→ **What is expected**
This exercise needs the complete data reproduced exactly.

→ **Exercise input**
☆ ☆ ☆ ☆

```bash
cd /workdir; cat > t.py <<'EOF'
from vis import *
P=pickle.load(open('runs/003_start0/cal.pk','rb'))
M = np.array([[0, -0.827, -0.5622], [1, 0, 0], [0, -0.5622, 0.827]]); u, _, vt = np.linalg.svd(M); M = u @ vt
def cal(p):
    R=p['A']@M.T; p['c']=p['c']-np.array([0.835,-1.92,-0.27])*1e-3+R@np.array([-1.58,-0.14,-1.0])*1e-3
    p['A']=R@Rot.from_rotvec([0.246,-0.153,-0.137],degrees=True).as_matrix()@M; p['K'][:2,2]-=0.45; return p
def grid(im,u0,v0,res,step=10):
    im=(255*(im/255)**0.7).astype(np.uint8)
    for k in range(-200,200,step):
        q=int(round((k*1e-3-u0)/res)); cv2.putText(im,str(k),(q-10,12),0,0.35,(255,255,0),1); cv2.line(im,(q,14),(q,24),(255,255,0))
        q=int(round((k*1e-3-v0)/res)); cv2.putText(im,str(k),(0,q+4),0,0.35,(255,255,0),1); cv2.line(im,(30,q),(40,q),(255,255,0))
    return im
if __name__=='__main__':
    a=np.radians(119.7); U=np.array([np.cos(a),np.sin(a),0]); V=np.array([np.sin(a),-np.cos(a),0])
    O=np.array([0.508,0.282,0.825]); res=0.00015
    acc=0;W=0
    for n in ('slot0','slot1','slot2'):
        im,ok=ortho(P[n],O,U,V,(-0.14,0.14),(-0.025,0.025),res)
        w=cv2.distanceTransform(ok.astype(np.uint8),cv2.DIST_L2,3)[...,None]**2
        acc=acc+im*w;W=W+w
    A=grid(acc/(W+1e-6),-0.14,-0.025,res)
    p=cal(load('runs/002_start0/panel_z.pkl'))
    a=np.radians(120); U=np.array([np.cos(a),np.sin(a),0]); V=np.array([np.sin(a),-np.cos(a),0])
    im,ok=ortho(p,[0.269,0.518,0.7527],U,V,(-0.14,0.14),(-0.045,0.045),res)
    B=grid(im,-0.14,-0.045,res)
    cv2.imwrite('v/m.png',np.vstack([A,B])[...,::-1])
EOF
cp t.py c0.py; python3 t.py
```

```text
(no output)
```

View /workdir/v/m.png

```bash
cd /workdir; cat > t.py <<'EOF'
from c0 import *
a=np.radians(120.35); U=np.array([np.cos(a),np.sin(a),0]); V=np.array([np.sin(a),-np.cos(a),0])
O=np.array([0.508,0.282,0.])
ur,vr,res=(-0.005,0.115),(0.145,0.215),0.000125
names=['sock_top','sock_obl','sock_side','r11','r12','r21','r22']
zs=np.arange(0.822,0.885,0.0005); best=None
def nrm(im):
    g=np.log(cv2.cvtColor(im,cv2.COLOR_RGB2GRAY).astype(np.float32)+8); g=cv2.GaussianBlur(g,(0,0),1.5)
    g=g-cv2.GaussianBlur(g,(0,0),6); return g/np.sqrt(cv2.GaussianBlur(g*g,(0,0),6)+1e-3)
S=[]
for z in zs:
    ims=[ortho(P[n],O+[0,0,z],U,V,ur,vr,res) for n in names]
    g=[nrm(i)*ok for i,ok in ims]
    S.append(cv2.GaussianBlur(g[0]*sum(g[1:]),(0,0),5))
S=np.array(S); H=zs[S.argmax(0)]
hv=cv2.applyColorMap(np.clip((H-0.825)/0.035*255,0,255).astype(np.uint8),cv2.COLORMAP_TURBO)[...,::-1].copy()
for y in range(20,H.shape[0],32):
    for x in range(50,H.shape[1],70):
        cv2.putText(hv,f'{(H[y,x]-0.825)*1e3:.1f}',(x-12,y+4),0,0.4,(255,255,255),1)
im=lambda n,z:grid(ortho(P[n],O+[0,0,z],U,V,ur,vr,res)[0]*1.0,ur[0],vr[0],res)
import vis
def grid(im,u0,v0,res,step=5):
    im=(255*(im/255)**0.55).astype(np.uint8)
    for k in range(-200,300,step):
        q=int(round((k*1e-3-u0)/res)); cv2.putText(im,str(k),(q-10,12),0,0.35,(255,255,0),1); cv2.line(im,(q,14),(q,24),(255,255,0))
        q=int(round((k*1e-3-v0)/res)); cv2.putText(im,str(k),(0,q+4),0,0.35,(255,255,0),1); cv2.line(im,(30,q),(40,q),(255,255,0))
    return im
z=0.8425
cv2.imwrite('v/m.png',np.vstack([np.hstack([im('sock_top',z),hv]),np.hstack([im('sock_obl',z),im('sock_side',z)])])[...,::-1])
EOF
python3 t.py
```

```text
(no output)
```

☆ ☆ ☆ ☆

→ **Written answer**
```bash
cd /workdir; cat > t.py <<'EOF'
from vis import *
P=pickle.load(open('runs/003_start0/cal.pk','rb'))
M = np.array([[0, -0.827, -0.5622], [1, 0, 0], [0, -0.5622, 0.827]]); u, _, vt = np.linalg.svd(M); M = u @ vt
def cal(p):
    R=p['A']@M.T; p['c']=p['c']-np.array([0.835,-1.92,-0.27])*1e-3+R@np.array([-1.58,-0.14,-1.0])*1e-3
    p['A']=R@Rot.from_rotvec([0.246,-0.153,-0.137],degrees=True).as_matrix()@M; p['K'][:2,2]-=0.45; return p
def grid(im,u0,v0,res,step=10):
    im=(255*(im/255)**0.7).astype(np.uint8)
    for k in range(-200,200,step):
        q=int(round((k*1e-3-u0)/res)); cv2.putText(im,str(k),(q-10,12),0,0.35,(255,255,0),1); cv2.line(im,(q,14),(q,24),(255,255,0))
        q=int(round((k*1e-3-v0)/res)); cv2.putText(im,str(k),(0,q+4),0,0.35,(255,255,0),1); cv2.line(im,(30,q),(40,q),(255,255,0))
    return im
if __name__=='__main__':
    a=np.radians(119.7); U=np.array([np.cos(a),np.sin(a),0]); V=np.array([np.sin(a),-np.cos(a),0])
    O=np.array([0.508,0.282,0.825]); res=0.00015
    acc=0;W=0
    for n in ('slot0','slot1','slot2'):
        im,ok=ortho(P[n],O,U,V,(-0.14,0.14),(-0.025,0.025),res)
        w=cv2.distanceTransform(ok.astype(np.uint8),cv2.DIST_L2,3)[...,None]**2
        acc=acc+im*w;W=W+w
    A=grid(acc/(W+1e-6),-0.14,-0.025,res)
    p=cal(load('runs/002_start0/panel_z.pkl'))
    a=np.radians(120); U=np.array([np.cos(a),np.sin(a),0]); V=np.array([np.sin(a),-np.cos(a),0])
    im,ok=ortho(p,[0.269,0.518,0.7527],U,V,(-0.14,0.14),(-0.045,0.045),res)
    B=grid(im,-0.14,-0.045,res)
    cv2.imwrite('v/m.png',np.vstack([A,B])[...,::-1])
EOF
cp t.py c0.py; python3 t.py
```

```text
(no output)
```

View /workdir/v/m.png

```bash
cd /workdir; cat > t.py <<'EOF'
from c0 import *
a=np.radians(120.35); U=np.array([np.cos(a),np.sin(a),0]); V=np.array([np.sin(a),-np.cos(a),0])
O=np.array([0.508,0.282,0.])
ur,vr,res=(-0.005,0.115),(0.145,0.215),0.000125
names=['sock_top','sock_obl','sock_side','r11','r12','r21','r22']
zs=np.arange(0.822,0.885,0.0005); best=None
def nrm(im):
    g=np.log(cv2.cvtColor(im,cv2.COLOR_RGB2GRAY).astype(np.float32)+8); g=cv2.GaussianBlur(g,(0,0),1.5)
    g=g-cv2.GaussianBlur(g,(0,0),6); return g/np.sqrt(cv2.GaussianBlur(g*g,(0,0),6)+1e-3)
S=[]
for z in zs:
    ims=[ortho(P[n],O+[0,0,z],U,V,ur,vr,res) for n in names]
    g=[nrm(i)*ok for i,ok in ims]
    S.append(cv2.GaussianBlur(g[0]*sum(g[1:]),(0,0),5))
S=np.array(S); H=zs[S.argmax(0)]
hv=cv2.applyColorMap(np.clip((H-0.825)/0.035*255,0,255).astype(np.uint8),cv2.COLORMAP_TURBO)[...,::-1].copy()
for y in range(20,H.shape[0],32):
    for x in range(50,H.shape[1],70):
        cv2.putText(hv,f'{(H[y,x]-0.825)*1e3:.1f}',(x-12,y+4),0,0.4,(255,255,255),1)
im=lambda n,z:grid(ortho(P[n],O+[0,0,z],U,V,ur,vr,res)[0]*1.0,ur[0],vr[0],res)
import vis
def grid(im,u0,v0,res,step=5):
    im=(255*(im/255)**0.55).astype(np.uint8)
    for k in range(-200,300,step):
        q=int(round((k*1e-3-u0)/res)); cv2.putText(im,str(k),(q-10,12),0,0.35,(255,255,0),1); cv2.line(im,(q,14),(q,24),(255,255,0))
        q=int(round((k*1e-3-v0)/res)); cv2.putText(im,str(k),(0,q+4),0,0.35,(255,255,0),1); cv2.line(im,(30,q),(40,q),(255,255,0))
    return im
z=0.8425
cv2.imwrite('v/m.png',np.vstack([np.hstack([im('sock_top',z),hv]),np.hstack([im('sock_obl',z),im('sock_side',z)])])[...,::-1])
EOF
python3 t.py
```

```text
(no output)
```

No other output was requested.